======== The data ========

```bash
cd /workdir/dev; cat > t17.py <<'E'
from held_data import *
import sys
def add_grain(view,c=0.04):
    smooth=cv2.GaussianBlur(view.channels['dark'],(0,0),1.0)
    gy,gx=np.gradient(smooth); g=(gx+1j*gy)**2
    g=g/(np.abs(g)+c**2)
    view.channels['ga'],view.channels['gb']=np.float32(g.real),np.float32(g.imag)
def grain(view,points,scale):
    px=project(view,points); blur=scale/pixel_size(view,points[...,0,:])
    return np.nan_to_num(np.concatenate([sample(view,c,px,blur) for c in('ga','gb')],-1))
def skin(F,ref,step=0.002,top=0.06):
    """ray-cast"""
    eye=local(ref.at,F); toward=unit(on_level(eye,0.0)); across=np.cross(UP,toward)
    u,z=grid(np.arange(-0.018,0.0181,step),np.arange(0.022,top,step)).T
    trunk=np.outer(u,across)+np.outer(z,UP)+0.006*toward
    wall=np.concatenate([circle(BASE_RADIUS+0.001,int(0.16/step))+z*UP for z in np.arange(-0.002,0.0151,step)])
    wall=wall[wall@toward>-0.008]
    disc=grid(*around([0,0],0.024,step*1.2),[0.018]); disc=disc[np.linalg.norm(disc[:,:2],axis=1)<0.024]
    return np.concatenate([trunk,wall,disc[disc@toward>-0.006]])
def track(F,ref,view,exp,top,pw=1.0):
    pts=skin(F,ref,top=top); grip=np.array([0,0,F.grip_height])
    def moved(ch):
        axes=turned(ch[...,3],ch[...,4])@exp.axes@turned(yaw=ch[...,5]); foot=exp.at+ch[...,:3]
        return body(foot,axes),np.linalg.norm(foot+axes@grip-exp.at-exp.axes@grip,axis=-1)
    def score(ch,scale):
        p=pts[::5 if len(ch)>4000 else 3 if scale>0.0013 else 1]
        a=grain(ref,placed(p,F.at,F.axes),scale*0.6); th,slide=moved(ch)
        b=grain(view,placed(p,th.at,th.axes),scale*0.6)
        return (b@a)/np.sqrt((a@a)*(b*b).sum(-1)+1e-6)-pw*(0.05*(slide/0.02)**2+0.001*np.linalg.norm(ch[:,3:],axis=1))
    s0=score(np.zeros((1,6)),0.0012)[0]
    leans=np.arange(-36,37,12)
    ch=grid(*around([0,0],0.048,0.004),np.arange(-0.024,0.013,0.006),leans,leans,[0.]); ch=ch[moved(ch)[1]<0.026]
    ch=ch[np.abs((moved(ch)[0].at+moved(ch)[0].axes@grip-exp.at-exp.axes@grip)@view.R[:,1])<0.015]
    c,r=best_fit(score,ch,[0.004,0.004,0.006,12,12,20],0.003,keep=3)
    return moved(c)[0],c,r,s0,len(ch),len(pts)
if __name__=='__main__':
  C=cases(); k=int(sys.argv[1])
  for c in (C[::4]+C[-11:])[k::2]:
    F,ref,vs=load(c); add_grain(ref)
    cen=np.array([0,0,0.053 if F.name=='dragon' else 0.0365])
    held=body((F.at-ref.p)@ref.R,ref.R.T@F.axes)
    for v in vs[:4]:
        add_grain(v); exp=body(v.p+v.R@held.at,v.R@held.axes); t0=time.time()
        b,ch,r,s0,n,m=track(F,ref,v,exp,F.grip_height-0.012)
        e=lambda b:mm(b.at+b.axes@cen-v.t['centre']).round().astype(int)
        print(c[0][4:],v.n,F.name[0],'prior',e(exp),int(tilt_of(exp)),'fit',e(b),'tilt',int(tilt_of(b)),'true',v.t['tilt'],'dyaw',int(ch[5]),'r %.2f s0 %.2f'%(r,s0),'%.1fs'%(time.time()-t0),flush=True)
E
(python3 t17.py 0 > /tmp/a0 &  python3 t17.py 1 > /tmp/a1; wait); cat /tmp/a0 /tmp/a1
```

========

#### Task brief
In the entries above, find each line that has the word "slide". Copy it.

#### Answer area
        a=grain(ref,placed(p,F.at,F.axes),scale*0.6); th,slide=moved(ch)
        return (b@a)/np.sqrt((a@a)*(b*b).sum(-1)+1e-6)-pw*(0.05*(slide/0.02)**2+0.001*np.linalg.norm(ch[:,3:],axis=1))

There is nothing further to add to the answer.